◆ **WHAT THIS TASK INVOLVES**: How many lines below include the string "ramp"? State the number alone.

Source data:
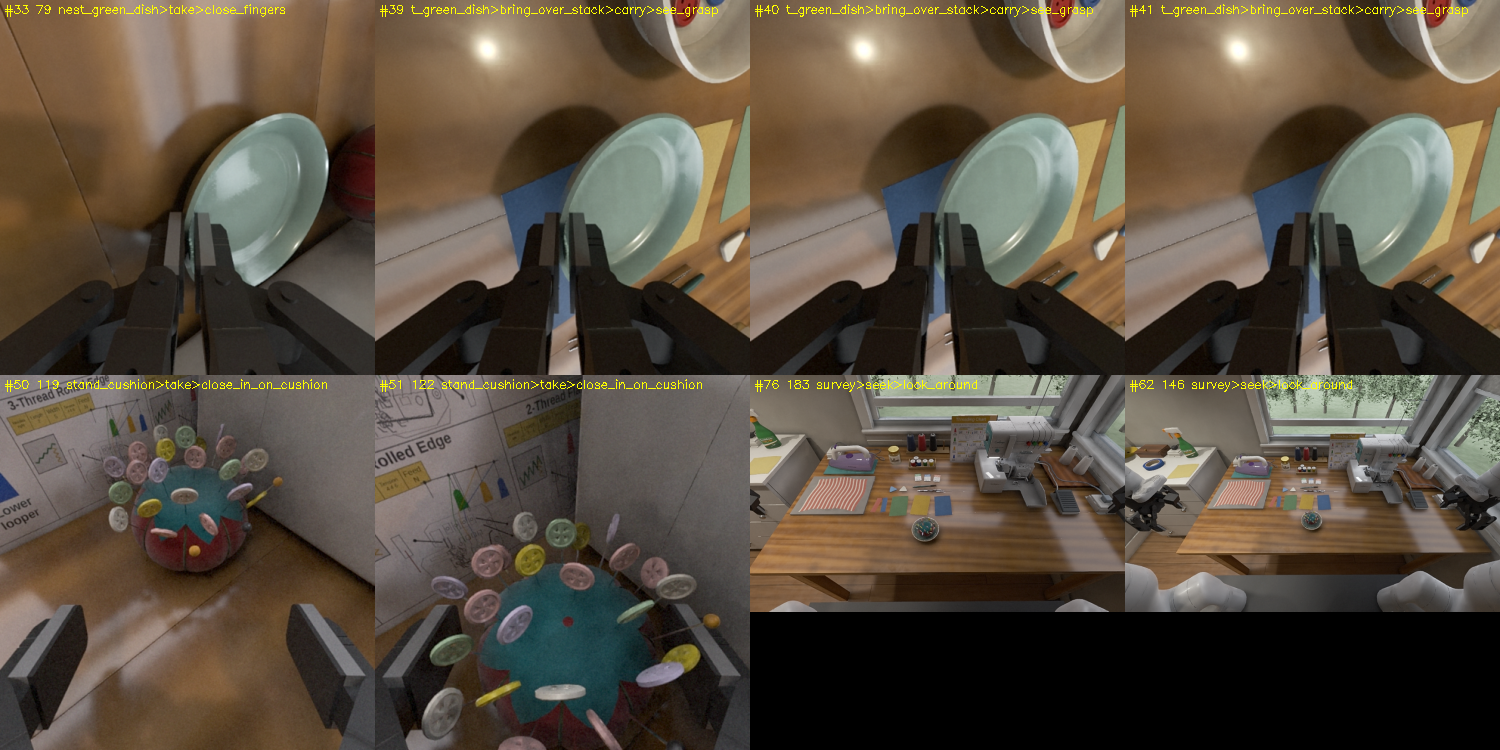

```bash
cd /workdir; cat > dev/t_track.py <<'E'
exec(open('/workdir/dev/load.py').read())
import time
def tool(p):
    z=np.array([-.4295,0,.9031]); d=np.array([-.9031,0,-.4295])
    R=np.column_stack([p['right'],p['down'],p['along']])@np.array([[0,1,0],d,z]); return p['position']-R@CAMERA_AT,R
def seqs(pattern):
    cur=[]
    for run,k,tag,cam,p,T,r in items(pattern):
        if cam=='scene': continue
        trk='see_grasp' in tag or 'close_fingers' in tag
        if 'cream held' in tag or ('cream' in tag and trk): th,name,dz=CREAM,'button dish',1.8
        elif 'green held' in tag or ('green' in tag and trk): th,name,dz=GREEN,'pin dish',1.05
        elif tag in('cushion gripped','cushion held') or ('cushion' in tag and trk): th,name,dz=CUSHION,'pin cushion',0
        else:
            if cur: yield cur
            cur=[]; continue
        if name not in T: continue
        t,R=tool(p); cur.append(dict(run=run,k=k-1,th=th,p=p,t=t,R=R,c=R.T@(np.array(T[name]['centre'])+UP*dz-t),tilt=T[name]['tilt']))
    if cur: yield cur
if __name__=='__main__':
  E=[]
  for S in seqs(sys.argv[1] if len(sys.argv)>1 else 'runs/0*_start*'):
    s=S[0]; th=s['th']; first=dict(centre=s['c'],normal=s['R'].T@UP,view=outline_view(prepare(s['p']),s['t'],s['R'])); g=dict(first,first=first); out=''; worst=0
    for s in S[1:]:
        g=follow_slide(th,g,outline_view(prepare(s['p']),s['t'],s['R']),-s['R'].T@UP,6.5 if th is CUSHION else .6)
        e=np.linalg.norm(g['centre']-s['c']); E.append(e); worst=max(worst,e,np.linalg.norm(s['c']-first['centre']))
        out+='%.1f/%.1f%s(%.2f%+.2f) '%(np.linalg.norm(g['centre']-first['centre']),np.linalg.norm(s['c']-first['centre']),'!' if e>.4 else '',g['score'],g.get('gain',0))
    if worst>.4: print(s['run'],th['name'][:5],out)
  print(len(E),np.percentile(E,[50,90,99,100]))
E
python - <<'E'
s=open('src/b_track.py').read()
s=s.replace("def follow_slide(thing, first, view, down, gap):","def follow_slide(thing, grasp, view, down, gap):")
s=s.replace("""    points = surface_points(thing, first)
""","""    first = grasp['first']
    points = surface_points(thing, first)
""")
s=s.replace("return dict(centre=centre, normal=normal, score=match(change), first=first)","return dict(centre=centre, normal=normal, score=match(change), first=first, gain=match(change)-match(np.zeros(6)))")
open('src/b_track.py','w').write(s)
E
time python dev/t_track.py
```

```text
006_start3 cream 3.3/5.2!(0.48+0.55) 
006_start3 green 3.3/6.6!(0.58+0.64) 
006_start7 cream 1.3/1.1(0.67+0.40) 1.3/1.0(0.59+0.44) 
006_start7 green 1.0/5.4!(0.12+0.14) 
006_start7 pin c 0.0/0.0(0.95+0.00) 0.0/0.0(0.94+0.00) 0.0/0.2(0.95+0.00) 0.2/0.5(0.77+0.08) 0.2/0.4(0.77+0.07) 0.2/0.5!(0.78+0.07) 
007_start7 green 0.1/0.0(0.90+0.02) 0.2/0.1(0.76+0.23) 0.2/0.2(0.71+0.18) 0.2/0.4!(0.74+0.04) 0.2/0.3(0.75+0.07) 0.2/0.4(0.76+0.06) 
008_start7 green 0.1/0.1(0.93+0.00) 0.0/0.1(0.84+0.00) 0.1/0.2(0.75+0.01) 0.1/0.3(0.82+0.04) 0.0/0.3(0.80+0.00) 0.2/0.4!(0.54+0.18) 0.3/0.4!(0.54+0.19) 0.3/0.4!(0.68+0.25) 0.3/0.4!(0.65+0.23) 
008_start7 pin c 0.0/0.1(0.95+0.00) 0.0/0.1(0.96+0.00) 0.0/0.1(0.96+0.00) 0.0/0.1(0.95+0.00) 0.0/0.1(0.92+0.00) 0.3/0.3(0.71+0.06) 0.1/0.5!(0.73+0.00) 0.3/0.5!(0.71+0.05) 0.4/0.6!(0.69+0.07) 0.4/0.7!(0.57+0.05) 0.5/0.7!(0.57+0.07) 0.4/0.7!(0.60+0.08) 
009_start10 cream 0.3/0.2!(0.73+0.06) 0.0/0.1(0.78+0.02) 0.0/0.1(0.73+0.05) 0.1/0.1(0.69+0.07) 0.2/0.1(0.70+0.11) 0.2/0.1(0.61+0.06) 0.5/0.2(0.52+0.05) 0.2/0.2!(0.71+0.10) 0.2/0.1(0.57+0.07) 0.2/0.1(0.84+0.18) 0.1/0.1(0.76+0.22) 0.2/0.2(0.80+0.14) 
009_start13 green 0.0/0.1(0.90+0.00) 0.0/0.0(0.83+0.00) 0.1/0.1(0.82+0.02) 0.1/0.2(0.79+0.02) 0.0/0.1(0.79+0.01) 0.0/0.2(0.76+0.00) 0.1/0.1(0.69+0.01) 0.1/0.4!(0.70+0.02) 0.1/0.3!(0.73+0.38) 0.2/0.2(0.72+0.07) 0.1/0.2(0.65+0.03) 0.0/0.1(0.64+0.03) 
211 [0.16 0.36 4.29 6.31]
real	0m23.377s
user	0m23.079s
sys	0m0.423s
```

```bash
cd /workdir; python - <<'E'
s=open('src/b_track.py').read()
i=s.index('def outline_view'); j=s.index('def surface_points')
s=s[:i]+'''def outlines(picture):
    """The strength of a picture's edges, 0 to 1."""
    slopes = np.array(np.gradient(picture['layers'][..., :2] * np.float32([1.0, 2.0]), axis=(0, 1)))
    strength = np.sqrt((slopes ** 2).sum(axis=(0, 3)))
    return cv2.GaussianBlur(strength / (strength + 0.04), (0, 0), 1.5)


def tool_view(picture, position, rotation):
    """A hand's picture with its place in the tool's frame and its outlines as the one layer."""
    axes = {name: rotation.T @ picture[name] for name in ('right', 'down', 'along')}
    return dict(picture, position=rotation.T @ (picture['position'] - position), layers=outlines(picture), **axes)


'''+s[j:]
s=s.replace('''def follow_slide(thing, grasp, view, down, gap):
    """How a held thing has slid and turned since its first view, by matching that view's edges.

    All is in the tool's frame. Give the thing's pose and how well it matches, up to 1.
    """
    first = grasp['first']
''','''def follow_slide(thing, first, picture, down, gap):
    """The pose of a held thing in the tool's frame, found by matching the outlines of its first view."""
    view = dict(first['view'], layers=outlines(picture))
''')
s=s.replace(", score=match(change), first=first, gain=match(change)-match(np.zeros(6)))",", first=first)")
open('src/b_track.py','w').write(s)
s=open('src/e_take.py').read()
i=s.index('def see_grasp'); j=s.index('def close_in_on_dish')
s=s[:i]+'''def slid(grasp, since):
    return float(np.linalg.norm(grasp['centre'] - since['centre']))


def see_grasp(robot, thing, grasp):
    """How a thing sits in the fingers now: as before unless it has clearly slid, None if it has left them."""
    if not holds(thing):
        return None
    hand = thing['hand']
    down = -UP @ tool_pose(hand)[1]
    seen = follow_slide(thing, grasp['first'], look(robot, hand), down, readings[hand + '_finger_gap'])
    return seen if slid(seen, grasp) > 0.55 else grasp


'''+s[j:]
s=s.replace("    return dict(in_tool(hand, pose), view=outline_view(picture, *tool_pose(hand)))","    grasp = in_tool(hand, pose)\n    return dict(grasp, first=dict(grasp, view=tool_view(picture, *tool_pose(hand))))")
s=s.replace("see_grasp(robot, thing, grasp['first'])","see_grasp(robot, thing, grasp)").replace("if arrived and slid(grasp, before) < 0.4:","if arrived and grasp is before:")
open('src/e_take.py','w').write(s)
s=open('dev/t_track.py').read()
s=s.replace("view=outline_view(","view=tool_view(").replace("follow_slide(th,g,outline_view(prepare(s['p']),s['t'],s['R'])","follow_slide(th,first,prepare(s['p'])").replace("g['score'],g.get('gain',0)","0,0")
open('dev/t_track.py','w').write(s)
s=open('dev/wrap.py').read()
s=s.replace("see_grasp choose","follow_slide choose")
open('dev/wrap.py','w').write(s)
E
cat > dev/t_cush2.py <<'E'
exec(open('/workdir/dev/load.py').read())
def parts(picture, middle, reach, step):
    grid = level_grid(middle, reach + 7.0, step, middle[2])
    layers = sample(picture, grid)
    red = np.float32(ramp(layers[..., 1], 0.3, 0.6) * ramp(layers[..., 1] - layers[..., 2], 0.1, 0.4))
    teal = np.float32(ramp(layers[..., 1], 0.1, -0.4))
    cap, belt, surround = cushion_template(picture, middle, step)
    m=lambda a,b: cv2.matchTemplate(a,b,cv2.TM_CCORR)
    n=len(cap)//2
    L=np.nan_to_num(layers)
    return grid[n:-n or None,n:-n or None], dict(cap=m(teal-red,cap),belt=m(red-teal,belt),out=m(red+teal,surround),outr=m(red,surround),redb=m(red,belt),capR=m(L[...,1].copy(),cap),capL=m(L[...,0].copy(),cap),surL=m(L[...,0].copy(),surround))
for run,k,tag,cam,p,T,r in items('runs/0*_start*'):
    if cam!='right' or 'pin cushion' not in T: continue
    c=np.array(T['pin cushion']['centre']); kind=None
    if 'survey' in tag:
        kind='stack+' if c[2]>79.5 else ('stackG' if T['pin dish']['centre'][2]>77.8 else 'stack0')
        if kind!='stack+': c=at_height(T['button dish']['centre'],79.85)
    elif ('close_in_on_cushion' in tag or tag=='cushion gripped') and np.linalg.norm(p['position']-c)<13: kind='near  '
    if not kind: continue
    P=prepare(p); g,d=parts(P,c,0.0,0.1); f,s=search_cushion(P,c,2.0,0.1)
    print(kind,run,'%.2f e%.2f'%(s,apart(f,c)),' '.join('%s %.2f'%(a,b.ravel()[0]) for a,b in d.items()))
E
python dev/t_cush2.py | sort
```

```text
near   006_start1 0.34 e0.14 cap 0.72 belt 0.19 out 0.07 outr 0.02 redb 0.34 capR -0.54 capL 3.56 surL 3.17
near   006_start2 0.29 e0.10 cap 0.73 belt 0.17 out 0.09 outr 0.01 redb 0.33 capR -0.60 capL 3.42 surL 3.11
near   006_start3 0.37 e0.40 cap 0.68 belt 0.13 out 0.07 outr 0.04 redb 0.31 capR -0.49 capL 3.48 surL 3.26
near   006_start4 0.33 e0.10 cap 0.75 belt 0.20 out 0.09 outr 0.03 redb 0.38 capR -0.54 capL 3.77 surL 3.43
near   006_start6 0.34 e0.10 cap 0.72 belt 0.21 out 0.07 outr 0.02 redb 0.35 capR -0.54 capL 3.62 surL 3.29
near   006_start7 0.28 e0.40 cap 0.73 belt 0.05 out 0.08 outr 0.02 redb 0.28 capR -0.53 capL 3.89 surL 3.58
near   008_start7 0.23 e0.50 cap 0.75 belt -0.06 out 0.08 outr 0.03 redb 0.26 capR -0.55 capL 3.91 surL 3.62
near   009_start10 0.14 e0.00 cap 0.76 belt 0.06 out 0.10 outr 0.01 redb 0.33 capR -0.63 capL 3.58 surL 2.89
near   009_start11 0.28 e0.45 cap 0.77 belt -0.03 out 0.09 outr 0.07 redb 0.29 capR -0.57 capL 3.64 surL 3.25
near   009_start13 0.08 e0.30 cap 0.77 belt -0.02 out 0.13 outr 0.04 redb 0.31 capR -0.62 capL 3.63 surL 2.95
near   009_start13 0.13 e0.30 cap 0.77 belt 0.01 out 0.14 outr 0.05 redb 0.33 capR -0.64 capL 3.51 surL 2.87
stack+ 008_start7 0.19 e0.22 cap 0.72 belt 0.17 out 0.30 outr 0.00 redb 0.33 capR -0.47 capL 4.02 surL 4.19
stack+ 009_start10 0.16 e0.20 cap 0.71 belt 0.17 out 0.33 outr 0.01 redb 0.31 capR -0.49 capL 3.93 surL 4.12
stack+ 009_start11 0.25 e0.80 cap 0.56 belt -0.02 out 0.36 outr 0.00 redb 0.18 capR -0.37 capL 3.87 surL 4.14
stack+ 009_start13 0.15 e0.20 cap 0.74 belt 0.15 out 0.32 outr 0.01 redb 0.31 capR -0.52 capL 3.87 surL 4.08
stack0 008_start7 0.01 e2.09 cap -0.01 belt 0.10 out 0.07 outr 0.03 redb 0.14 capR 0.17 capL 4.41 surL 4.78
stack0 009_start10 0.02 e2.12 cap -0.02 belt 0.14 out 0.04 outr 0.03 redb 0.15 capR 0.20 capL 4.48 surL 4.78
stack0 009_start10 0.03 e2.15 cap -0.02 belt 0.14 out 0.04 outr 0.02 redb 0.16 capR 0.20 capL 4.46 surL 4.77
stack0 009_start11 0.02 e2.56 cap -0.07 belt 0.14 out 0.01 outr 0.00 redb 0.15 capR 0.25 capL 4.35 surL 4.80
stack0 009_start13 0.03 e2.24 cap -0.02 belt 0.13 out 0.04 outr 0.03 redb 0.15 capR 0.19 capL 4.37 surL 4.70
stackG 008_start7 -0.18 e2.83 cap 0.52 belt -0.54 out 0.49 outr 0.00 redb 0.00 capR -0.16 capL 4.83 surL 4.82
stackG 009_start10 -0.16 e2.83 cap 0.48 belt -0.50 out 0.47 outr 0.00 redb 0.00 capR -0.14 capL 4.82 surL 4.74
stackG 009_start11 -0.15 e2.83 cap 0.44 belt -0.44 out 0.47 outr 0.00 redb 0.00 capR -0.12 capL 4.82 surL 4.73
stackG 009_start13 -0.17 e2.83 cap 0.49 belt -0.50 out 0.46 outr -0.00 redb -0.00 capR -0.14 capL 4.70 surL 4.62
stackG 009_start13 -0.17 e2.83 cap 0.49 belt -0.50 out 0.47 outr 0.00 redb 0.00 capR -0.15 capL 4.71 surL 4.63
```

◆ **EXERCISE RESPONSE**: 2